Dunbar’s fascination with primates and their grooming habits led him to discover a correlation between primate brain size and average social group size. It seems as if those people claiming to be overwhelmed with social media are right. There’s only so much social information our monkey minds can process. 🙈

Dunbar’s number consists of a series of different group sizes with the most famous being 150, also known as “your clan.” The size of the group grows and shrinks according to a mathematical formula called the “rule of three.”

Socializing requires two important and scarce resources. Brain power and time. Although you’re not physically in the same room as someone when you are interacting with them through the Internet, you are still expending the same resources. When you see a piece of content shared on social media, it requires brain power to remember how you know this person, why they’re important to you, and how you feel about that specific piece of content. It also takes time to scroll through your feed.

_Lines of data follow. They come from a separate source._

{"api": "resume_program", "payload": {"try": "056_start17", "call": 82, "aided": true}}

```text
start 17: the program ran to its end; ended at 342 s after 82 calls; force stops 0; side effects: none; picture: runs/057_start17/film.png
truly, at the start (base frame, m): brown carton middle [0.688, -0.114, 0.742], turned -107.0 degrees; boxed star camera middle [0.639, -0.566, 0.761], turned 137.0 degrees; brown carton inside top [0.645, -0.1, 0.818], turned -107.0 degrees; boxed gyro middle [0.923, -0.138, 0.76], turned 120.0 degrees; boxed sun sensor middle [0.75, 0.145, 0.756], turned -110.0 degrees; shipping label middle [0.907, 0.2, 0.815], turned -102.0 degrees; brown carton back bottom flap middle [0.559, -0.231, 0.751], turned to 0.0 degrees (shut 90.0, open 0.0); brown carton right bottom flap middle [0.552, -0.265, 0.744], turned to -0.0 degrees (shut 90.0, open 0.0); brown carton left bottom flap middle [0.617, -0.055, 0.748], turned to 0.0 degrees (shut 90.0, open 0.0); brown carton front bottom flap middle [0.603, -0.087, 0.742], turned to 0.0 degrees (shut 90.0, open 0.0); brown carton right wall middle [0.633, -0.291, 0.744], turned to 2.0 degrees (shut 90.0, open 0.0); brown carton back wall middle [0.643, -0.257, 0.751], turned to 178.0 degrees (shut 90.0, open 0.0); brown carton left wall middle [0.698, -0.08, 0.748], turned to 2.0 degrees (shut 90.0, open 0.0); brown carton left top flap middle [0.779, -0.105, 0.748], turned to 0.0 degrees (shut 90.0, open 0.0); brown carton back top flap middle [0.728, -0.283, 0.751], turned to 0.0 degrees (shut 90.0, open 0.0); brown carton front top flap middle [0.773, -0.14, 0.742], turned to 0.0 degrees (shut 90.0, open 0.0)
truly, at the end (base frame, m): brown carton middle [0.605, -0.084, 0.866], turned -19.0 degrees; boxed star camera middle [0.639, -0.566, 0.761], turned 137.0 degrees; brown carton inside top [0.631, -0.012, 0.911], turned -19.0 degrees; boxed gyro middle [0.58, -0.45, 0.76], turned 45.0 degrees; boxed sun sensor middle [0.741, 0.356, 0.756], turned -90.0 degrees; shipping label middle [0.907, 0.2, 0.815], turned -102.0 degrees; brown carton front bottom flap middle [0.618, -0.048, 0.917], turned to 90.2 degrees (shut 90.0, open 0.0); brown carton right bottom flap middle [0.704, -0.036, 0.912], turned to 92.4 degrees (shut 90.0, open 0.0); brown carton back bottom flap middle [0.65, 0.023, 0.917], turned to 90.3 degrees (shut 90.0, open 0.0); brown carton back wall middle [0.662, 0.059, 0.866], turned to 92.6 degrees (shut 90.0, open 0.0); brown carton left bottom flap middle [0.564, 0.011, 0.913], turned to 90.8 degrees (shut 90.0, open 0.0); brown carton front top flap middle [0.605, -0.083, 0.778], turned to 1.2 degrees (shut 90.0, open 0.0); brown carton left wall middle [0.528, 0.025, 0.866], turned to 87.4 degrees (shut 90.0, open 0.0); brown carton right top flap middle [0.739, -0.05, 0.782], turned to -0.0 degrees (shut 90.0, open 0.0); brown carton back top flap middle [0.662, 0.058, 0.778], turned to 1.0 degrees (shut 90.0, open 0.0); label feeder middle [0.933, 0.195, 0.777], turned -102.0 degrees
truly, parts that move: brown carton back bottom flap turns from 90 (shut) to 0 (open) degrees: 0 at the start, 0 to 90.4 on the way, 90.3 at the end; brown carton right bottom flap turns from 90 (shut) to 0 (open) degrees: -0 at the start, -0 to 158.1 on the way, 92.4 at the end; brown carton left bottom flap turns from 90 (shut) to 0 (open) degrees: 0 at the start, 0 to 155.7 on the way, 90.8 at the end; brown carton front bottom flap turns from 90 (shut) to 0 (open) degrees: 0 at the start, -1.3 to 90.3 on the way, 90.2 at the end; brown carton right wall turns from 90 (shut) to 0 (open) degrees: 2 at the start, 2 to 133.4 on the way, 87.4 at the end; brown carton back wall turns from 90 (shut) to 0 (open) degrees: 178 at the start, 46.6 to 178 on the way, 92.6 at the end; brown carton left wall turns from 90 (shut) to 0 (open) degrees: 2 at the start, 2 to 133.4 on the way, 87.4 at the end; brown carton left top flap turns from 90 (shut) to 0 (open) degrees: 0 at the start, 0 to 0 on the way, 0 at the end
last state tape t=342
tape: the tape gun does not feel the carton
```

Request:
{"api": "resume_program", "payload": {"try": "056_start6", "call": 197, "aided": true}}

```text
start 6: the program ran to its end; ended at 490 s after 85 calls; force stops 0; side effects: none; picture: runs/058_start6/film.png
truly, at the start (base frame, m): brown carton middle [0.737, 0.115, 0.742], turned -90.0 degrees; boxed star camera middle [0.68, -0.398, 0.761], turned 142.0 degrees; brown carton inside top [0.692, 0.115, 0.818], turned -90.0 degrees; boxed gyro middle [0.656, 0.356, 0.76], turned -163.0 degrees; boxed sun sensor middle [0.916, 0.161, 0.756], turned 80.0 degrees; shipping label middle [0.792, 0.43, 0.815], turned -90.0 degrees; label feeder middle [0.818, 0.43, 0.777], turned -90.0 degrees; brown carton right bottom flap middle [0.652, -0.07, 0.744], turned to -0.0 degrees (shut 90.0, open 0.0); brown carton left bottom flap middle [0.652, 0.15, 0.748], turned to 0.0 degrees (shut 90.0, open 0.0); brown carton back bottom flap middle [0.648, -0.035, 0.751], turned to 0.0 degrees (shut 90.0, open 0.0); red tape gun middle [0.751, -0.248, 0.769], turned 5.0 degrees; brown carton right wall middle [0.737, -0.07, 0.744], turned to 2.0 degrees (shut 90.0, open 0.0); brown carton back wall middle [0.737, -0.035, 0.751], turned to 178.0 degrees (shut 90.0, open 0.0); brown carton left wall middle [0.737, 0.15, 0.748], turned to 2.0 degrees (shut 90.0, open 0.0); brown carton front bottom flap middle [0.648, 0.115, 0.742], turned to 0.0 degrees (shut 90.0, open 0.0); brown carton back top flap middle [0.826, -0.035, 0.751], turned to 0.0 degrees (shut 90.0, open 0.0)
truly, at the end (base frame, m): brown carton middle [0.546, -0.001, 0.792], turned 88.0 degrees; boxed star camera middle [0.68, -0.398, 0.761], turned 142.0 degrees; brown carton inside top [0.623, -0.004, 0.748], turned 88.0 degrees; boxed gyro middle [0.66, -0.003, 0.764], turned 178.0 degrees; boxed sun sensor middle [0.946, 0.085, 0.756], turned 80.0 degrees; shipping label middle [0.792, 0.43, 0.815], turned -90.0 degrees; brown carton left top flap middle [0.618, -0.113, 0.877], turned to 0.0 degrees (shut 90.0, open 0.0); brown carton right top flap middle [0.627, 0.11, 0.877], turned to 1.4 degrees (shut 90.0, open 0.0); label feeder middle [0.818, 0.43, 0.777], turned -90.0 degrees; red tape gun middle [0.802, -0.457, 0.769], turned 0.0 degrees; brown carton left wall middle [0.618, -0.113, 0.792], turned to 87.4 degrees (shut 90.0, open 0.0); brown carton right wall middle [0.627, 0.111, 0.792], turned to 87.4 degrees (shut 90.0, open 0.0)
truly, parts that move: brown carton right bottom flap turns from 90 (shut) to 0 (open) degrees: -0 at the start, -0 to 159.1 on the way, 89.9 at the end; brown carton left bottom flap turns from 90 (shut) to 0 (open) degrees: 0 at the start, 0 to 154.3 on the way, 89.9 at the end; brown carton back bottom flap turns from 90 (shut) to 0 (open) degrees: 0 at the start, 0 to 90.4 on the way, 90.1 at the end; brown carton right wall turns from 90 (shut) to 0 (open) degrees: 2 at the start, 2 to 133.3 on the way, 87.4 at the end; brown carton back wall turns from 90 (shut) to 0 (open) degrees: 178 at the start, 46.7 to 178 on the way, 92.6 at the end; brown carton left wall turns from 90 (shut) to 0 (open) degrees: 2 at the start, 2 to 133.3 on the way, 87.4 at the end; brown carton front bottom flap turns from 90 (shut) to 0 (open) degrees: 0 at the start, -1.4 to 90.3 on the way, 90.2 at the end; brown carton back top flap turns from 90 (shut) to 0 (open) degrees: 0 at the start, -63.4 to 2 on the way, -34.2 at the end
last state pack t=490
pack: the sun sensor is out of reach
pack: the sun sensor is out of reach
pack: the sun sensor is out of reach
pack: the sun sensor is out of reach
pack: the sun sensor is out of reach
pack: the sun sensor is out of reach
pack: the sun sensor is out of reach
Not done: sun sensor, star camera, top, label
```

I realized I needed to systematize my social media consumption. I no longer wanted to skim through material mindlessly wasting time and brain power. If someone posts something, I want to engage with it deeply because I care about that person and the content they have shared.

So, I decided to go on a social media purge. Whenever I see a specific piece of content and it does not immediately engage me I ask myself three simple questions:

  1. When is the last time I had a meaningful interaction with this person?
  2. Can I learn something from this person?
  3. Does this person make me laugh?

If the answer scores poorly, I unfriend/unfollow that person. I’ve consciously decided not to create new accounts and reset my social graph. I find the process of removing things from my life to be quite clarifying.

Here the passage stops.